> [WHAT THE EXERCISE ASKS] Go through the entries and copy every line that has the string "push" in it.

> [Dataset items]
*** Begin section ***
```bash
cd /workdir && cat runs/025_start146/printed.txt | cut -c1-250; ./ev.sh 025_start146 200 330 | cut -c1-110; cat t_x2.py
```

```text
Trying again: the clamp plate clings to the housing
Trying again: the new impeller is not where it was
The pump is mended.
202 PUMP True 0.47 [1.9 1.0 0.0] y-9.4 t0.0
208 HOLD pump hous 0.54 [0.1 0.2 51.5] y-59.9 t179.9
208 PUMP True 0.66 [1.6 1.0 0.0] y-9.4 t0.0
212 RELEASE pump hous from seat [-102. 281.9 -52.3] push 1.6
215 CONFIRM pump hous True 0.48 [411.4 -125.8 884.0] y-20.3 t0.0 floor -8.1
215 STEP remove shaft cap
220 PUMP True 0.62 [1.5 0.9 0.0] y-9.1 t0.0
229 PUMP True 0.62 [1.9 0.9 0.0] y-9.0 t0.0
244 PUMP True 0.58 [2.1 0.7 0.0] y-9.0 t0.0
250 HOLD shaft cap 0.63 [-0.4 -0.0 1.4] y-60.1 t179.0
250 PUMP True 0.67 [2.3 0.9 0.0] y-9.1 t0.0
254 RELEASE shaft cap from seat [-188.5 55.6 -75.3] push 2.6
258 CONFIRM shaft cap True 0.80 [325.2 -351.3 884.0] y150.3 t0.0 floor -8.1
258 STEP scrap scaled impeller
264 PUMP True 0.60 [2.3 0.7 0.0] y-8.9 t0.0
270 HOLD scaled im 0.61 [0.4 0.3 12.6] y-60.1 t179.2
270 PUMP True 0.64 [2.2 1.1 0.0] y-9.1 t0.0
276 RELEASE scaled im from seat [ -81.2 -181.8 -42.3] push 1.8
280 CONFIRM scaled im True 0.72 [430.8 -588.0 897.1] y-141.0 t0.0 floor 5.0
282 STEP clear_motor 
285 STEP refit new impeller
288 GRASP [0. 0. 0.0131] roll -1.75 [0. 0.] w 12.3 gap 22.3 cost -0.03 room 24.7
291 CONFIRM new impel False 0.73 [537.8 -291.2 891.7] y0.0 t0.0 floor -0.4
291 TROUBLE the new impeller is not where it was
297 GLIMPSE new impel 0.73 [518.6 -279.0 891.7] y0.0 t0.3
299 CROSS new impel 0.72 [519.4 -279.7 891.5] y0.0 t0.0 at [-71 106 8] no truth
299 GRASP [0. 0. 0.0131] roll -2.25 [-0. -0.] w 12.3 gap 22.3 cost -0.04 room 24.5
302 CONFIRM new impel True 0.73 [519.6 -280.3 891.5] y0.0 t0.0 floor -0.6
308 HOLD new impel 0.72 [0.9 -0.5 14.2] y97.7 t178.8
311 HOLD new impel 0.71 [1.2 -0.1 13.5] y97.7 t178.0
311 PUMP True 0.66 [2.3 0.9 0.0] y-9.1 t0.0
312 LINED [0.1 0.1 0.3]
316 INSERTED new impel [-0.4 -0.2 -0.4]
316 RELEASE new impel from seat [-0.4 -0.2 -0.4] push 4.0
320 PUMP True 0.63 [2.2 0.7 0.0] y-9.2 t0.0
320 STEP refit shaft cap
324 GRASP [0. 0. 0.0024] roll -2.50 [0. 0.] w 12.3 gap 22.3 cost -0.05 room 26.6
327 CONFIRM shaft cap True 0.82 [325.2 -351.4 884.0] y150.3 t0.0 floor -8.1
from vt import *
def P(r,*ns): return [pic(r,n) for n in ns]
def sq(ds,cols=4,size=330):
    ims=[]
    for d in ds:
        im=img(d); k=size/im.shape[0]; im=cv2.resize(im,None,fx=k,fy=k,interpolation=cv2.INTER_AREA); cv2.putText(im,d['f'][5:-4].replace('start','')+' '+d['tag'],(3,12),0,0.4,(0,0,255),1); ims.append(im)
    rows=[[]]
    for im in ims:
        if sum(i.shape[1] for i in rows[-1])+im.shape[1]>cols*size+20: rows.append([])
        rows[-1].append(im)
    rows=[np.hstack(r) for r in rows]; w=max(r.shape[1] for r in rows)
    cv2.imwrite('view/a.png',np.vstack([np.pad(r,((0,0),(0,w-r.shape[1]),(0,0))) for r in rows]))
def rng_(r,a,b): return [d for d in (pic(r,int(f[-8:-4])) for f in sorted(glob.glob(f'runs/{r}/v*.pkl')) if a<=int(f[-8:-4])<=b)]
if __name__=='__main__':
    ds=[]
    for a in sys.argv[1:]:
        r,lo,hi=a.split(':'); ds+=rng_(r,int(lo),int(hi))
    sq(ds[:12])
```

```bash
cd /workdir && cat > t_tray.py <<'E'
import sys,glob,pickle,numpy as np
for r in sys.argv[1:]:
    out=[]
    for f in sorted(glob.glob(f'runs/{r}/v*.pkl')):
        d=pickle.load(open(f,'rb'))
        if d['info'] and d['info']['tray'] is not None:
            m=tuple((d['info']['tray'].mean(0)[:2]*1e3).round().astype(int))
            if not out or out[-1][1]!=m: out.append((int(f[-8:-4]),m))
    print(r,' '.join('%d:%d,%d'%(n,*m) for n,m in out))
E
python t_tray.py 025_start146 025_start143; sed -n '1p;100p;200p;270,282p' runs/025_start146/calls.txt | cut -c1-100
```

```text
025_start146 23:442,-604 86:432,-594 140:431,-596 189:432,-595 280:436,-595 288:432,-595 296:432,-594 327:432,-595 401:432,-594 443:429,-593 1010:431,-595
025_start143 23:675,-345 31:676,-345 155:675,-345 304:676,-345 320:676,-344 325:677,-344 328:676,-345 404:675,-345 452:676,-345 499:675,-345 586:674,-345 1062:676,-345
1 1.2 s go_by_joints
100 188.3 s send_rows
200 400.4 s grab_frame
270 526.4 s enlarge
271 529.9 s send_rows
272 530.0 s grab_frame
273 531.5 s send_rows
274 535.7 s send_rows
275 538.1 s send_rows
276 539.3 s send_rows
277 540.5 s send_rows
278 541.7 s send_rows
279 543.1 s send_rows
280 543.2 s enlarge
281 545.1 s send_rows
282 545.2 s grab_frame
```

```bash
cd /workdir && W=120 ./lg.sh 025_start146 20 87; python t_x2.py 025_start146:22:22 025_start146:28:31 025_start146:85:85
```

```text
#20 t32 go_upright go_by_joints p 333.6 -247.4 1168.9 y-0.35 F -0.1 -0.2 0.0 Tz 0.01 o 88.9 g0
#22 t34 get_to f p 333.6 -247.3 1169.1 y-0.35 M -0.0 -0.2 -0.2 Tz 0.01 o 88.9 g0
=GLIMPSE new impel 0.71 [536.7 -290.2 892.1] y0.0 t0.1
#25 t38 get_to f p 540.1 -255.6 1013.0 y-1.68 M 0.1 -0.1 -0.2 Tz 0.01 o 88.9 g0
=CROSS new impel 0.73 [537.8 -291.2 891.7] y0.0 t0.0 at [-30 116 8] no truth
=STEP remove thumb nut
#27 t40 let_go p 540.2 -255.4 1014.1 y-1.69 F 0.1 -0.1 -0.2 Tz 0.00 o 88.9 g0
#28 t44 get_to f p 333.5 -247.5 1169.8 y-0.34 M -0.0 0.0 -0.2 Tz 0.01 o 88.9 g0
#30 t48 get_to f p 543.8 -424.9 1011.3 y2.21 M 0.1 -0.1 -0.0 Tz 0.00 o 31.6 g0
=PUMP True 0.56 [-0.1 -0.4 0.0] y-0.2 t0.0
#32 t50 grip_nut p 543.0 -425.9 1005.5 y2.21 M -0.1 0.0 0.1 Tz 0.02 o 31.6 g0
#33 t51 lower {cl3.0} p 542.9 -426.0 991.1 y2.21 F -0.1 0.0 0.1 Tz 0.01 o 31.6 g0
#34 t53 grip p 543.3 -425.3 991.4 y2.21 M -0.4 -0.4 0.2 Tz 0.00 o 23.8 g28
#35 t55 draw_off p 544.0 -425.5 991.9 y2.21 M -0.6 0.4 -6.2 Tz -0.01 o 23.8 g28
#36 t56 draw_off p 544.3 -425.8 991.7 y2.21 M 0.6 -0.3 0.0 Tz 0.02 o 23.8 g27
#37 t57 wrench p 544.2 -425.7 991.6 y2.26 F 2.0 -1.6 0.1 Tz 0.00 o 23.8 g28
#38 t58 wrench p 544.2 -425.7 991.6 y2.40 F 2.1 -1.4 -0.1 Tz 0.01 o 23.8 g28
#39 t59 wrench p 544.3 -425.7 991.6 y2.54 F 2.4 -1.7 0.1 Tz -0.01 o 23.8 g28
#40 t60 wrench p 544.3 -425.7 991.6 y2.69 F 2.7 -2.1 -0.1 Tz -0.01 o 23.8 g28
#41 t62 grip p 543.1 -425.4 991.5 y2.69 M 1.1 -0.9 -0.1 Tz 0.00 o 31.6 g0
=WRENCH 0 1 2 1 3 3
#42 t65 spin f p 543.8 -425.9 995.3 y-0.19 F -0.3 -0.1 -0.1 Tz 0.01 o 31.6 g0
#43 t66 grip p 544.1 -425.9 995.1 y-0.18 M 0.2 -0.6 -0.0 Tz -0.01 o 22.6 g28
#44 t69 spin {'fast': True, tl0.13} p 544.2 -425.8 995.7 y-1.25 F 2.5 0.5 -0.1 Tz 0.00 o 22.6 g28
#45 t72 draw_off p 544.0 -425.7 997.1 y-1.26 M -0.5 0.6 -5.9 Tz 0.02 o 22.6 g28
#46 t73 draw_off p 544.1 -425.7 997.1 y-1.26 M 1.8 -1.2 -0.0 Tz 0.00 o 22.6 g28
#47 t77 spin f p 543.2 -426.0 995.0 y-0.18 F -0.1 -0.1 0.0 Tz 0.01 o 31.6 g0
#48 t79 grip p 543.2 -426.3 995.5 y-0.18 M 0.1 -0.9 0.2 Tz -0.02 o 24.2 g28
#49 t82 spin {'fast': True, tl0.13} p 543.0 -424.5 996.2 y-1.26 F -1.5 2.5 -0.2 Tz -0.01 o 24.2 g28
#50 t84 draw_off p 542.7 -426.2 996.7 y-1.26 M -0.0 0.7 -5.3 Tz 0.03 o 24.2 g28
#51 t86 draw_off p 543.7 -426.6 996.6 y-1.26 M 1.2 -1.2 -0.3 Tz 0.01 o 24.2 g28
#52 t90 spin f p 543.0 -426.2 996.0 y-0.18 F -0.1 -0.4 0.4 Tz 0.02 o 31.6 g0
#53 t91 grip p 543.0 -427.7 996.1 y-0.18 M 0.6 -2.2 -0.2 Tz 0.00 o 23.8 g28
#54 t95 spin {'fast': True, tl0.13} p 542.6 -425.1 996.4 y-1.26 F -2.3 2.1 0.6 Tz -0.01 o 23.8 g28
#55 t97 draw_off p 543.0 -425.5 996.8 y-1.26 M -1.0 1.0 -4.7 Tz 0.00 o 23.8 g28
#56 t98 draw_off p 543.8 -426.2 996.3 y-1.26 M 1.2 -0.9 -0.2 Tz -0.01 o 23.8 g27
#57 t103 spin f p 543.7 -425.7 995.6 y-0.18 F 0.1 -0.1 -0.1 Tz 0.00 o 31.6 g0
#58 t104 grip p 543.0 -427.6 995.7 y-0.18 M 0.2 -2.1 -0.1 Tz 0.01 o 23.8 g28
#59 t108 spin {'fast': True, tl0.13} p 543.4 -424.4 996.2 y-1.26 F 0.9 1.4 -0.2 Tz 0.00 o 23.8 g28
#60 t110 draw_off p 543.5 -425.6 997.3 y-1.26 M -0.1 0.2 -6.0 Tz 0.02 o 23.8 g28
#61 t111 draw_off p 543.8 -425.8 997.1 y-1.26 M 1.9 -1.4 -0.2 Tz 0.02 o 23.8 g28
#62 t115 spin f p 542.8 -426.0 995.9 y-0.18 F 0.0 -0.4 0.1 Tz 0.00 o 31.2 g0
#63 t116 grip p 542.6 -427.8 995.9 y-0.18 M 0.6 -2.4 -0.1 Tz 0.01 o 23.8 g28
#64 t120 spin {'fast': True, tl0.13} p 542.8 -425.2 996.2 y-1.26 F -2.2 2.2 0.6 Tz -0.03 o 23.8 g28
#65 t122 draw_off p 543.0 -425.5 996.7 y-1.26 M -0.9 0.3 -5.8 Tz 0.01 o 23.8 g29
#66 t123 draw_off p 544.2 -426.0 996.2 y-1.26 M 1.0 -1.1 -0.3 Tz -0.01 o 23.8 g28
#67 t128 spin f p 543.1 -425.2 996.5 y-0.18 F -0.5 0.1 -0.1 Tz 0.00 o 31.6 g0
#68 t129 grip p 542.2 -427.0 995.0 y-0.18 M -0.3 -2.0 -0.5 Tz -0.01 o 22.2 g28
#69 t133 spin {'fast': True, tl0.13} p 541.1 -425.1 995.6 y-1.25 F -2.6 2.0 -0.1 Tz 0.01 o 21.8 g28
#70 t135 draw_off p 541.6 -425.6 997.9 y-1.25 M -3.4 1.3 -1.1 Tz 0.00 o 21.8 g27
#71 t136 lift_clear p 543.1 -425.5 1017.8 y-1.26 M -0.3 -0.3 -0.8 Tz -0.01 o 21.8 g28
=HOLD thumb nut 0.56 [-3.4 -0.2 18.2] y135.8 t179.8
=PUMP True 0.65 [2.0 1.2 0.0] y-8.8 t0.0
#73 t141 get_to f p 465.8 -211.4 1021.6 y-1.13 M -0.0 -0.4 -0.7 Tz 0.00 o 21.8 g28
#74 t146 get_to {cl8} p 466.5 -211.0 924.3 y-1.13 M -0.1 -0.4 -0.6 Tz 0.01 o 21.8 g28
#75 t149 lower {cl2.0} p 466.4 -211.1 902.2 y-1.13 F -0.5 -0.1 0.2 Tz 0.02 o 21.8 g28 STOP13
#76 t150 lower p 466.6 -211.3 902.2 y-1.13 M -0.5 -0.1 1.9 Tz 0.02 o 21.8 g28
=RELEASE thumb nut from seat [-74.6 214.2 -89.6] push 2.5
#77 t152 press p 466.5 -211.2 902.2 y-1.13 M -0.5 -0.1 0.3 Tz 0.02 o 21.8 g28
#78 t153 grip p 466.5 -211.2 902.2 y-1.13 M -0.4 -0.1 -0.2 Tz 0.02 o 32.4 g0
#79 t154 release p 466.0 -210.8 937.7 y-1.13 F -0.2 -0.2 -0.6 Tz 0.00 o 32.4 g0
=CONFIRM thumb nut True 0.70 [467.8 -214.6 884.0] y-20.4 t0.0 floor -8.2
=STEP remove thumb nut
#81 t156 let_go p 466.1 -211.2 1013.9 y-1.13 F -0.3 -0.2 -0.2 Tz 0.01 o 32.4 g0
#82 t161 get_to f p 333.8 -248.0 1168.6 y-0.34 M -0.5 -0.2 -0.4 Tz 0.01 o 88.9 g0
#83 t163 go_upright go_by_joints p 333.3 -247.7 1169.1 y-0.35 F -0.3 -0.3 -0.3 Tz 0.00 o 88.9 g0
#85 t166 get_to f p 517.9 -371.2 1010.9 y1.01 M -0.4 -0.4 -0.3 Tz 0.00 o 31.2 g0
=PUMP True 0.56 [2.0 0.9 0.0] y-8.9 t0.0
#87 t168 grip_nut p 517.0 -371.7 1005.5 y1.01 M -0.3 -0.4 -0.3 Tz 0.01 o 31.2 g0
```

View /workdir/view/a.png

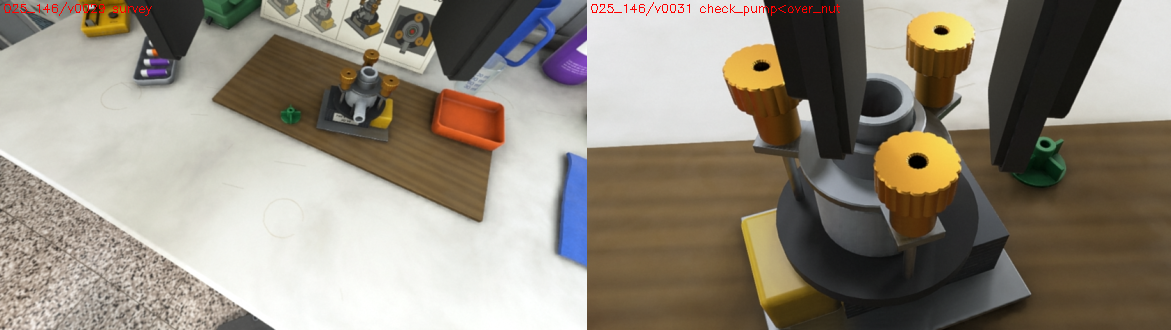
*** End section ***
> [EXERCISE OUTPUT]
212 RELEASE pump hous from seat [-102. 281.9 -52.3] push 1.6
254 RELEASE shaft cap from seat [-188.5 55.6 -75.3] push 2.6
276 RELEASE scaled im from seat [ -81.2 -181.8 -42.3] push 1.8
316 RELEASE new impel from seat [-0.4 -0.2 -0.4] push 4.0
=RELEASE thumb nut from seat [-74.6 214.2 -89.6] push 2.5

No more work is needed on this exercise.